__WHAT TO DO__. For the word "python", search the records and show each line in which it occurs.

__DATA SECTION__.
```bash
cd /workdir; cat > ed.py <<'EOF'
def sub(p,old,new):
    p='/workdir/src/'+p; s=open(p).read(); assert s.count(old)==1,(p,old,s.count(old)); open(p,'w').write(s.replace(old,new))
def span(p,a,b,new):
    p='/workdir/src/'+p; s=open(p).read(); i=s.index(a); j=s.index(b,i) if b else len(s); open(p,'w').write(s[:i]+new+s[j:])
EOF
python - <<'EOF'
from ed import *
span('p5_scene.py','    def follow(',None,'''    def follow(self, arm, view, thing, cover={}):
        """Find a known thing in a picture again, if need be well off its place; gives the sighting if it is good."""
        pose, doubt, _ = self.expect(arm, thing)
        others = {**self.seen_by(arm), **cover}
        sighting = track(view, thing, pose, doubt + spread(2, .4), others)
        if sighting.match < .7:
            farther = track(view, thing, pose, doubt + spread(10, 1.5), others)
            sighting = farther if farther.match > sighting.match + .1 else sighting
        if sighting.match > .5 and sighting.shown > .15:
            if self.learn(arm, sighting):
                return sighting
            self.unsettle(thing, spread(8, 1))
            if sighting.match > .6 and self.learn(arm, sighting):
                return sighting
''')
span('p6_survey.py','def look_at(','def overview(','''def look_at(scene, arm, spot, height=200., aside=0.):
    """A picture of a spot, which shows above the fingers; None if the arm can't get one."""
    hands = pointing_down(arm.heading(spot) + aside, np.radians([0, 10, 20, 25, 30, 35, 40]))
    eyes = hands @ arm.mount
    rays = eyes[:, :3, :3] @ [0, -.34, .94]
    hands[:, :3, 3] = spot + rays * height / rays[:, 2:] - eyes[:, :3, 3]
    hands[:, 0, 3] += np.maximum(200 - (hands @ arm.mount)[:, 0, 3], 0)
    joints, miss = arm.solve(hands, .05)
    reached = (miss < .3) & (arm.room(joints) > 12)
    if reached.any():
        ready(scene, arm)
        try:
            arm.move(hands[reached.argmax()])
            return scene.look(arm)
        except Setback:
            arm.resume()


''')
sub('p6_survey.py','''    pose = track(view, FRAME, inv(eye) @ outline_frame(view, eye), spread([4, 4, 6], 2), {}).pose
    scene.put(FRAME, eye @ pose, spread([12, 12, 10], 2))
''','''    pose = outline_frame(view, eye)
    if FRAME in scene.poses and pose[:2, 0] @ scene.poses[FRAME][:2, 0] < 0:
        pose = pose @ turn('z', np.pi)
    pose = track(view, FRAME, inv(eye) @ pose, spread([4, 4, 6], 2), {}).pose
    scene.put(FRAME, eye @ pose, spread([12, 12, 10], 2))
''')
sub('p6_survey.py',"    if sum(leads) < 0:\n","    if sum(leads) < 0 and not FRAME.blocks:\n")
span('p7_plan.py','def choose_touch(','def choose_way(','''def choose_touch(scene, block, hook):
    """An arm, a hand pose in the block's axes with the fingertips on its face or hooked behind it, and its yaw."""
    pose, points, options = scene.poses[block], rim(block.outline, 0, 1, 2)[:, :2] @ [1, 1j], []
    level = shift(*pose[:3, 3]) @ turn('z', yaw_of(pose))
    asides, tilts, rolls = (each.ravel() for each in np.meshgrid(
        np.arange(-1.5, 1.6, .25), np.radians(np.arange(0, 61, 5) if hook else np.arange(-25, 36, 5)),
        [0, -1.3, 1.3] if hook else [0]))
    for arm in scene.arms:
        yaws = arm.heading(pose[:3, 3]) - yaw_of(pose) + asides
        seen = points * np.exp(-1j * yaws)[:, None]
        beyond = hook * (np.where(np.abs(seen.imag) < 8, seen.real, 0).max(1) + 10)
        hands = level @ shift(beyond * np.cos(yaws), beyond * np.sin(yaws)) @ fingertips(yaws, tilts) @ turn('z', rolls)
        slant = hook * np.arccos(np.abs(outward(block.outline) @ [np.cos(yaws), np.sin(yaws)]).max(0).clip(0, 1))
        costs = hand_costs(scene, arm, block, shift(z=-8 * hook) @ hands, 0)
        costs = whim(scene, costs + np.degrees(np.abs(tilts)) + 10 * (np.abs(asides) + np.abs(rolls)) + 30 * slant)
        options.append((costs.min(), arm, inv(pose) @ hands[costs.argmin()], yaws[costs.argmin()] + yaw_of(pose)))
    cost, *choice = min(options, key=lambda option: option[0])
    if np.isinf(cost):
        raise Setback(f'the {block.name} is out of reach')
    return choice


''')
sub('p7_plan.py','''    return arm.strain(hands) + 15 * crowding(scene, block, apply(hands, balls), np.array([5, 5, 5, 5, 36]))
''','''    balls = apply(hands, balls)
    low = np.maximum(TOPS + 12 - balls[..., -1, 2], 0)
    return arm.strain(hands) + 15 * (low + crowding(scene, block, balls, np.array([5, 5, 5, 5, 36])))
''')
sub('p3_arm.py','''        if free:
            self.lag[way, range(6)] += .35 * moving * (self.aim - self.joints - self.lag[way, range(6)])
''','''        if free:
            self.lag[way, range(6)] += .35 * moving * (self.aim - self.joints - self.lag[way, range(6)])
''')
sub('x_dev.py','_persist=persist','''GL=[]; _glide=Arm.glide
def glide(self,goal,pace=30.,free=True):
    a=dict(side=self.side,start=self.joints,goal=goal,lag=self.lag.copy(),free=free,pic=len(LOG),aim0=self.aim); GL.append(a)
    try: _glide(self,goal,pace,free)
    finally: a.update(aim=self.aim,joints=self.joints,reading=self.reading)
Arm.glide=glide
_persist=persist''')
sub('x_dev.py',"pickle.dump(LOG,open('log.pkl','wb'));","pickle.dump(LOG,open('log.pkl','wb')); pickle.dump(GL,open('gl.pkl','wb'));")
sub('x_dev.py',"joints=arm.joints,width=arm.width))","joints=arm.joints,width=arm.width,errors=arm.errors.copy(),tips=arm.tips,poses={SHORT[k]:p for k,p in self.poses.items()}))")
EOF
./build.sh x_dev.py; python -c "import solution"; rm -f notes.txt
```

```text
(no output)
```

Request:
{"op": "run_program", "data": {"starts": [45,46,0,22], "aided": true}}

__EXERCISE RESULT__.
python - <<'EOF'
./build.sh x_dev.py; python -c "import solution"; rm -f notes.txt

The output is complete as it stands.